Thursday, November 25, 2010

Mondo we Langa seeks full review by 8th Circuit of his COINTELPRO-tainted trial

Nov. 25, 2010 Examiner.com by Michael Richardson

Mondo we Langa (formerly David Rice) has asked for a en banc hearing before the full panel of Eighth Circuit U.S. Court of Appeals judges on his 1971 murder conviction. Mondo, a leader of the Omaha Black Panthers, was convicted along with Edward Poindexter, head of the Omaha chapter known as the National Committee to Combat Fascism.

The two Panther leaders, now known as the Omaha Two, were charged with the 1970 bombing murder of Larry Minard, an Omaha police officer. Minard had been lured to an ambush by an anonymous 911 caller. The men were also targets of J. Edgar Hoover, director of the Federal Bureau of Investigation and his clandestine Operation COINTELPRO.

The day of Minard’s death, Paul Young, Special Agent-in-Charge of the Omaha FBI office, and Glen Gates, Deputy Chief of Police, conspired to withhold the 911 tape recording to allow for a prosecution of the Panther leaders. Hoover wanted the two Panthers charged with Minard’s murder and ordered Ivan Willard Conrad, head of the FBI crime laboratory, to withhold an analysis of the identify of the 911 caller. Conrad documented Hoover’s order to let Minard’s killer get away with murder on his copy of the COINTELPRO memo about the 911 tape.

The jury that convicted Ed Poindexter and Mondo we Langa never got to hear the voice of Minard’s killer and did not know the two men were targets of COINTELPRO dirty tricks.

In October, a three-judge panel of the Eighth Circuit denied Mondo’s appeal seeking a new trial with a one sentence order leading to his request for the full panel of judges.

Mondo we Langa’s case is at the confluence of judicial activism by Chief Justice Warren Burger and COINTELPRO abuses under J. Edgar Hoover. Burger decided to use Mondo’s case to roll back the “Warren Court” era and deprive prisoners of habeas corpus protection in federal courts when state courts are available..

The Eighth Circuit ordered a new trial for Mondo back in the 1970’s, upholding a U.S. District Court order for a new trial because of an unconstitutional search of Mondo’s house where police purportedly found dynamite. However, the two federal court orders for a new trial were later denied by the U.S. Supreme Court in the consolidated case of Stone v. Powell

Time magazine called the case “important” and described the jockeying of the justices in the campaign over rights of criminal defendants.
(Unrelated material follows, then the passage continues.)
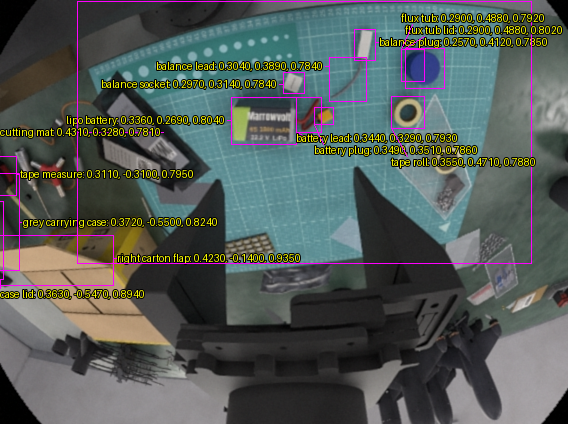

Authors Bob Woodward and Scott Armstrong discuss the case and the role of the Chief Justice in their book, The Brethren.

“To Burger, these seemed perfect cases: two murderers trying to overturn their convictions by raising technical Fourth Amendment claims. After the highest state courts had rejected their claims, the men had appealed to the federal courts. Under the Constitution, any state prisoner has the right to petition the federal courts for a writ of habeas corpus, which required the state to show that the imprisonment did not violate the federal Constitution.”

“Burger had long wanted to cut off habeas petitions on Fourth Amendment claims. He believed they were almost always frivolous, and they clogged the federal courts. To preclude such petitions--and to overrule an important Warren Court precedent--would be a major victory.”

The Supreme Court refused to hear the merits of Mondo’s case and returned the matter to Nebraska where the outcome was already foreshadowed.

Mondo we Langa and Ed Poindexter, in their 40th year of imprisonment, continue to deny any involvement in the crime and both men remain confined at the maximum-security Nebraska State Penitentiary.